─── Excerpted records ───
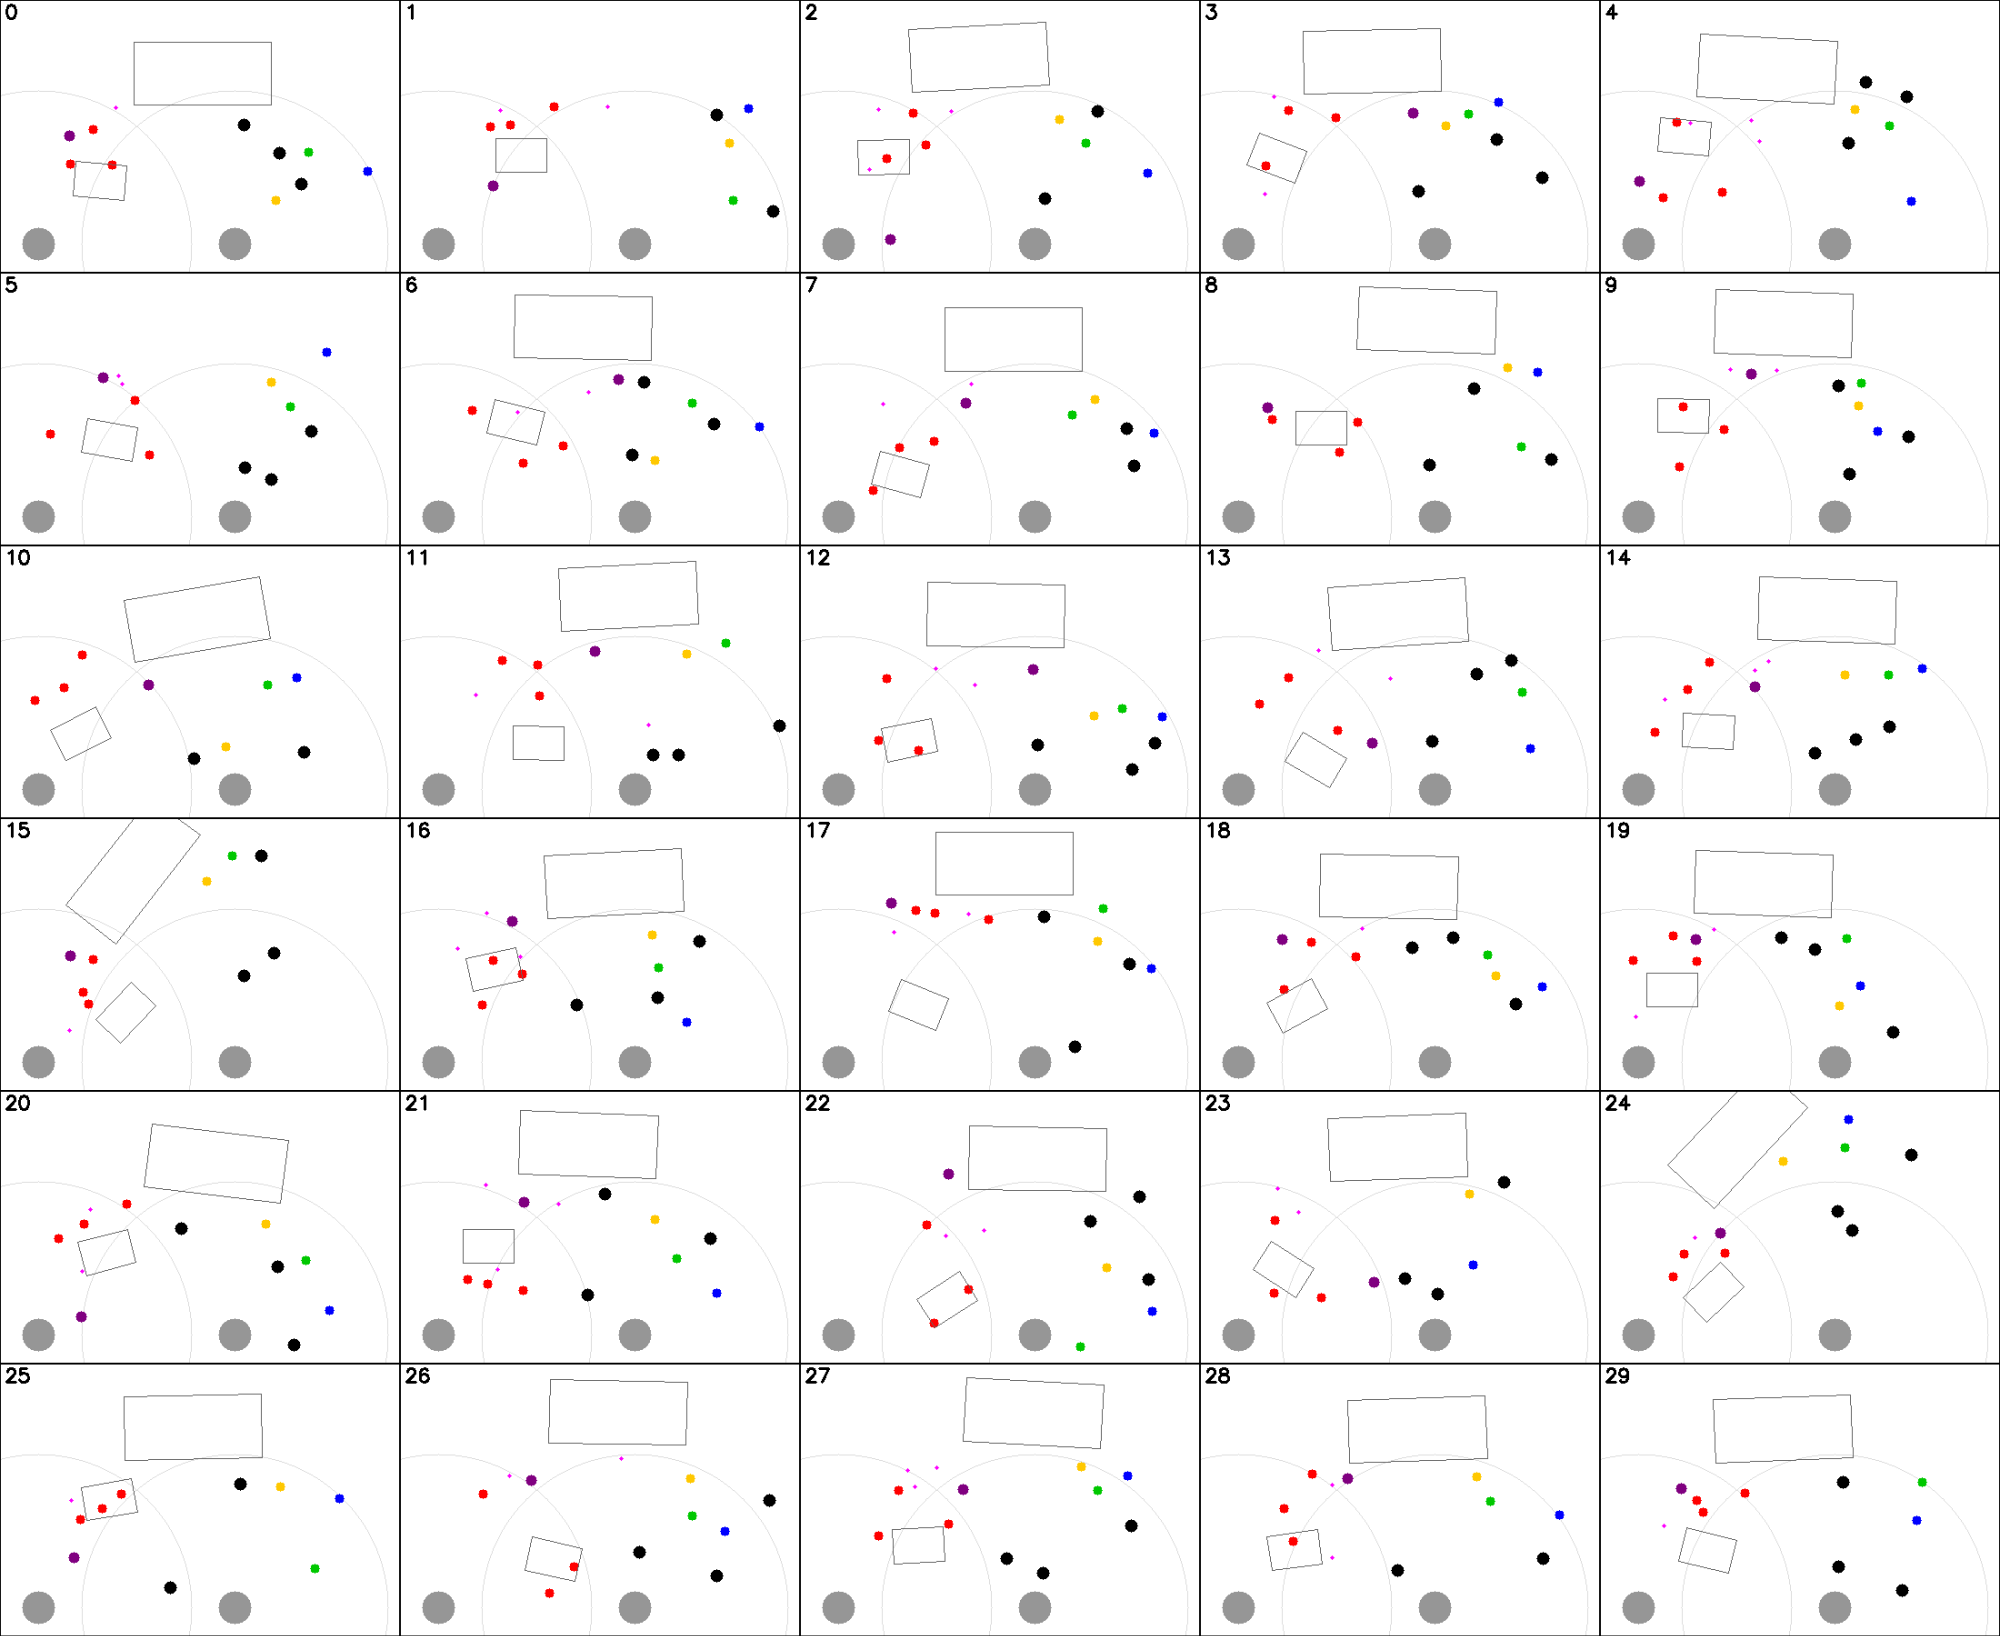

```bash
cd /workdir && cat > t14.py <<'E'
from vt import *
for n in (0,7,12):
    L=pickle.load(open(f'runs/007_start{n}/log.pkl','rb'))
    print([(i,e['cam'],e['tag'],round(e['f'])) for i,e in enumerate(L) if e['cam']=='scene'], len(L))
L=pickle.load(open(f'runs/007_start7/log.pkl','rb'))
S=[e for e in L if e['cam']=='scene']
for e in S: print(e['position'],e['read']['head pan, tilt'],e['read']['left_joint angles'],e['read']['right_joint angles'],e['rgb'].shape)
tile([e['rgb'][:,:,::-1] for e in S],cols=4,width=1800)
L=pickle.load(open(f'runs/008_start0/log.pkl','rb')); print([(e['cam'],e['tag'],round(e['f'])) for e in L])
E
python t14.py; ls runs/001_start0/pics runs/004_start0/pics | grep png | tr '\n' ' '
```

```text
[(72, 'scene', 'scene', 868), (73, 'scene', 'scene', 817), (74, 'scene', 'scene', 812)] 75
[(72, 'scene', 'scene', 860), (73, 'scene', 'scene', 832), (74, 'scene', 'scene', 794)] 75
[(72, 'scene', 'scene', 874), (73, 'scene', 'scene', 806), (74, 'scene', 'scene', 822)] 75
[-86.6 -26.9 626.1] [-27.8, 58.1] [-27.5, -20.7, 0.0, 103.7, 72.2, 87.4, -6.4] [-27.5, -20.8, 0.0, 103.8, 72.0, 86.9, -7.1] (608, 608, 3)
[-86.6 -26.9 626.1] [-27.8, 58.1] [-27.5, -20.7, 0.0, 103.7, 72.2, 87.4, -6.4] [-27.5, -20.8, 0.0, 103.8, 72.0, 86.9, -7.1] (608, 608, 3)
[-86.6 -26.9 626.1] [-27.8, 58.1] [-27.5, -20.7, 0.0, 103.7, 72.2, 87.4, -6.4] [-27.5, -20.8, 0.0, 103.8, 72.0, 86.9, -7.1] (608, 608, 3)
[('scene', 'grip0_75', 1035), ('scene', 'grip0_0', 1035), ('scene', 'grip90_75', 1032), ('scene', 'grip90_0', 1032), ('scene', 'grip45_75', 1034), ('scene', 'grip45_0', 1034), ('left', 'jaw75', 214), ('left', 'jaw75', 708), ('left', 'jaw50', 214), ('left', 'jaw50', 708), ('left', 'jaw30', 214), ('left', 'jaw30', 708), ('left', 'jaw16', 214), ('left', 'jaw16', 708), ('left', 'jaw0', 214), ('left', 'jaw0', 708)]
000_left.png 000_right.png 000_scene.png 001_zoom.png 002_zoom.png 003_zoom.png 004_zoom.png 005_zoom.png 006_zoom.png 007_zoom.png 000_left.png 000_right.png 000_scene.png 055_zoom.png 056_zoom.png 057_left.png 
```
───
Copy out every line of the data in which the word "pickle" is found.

    L=pickle.load(open(f'runs/007_start{n}/log.pkl','rb'))
L=pickle.load(open(f'runs/007_start7/log.pkl','rb'))
L=pickle.load(open(f'runs/008_start0/log.pkl','rb')); print([(e['cam'],e['tag'],round(e['f'])) for e in L])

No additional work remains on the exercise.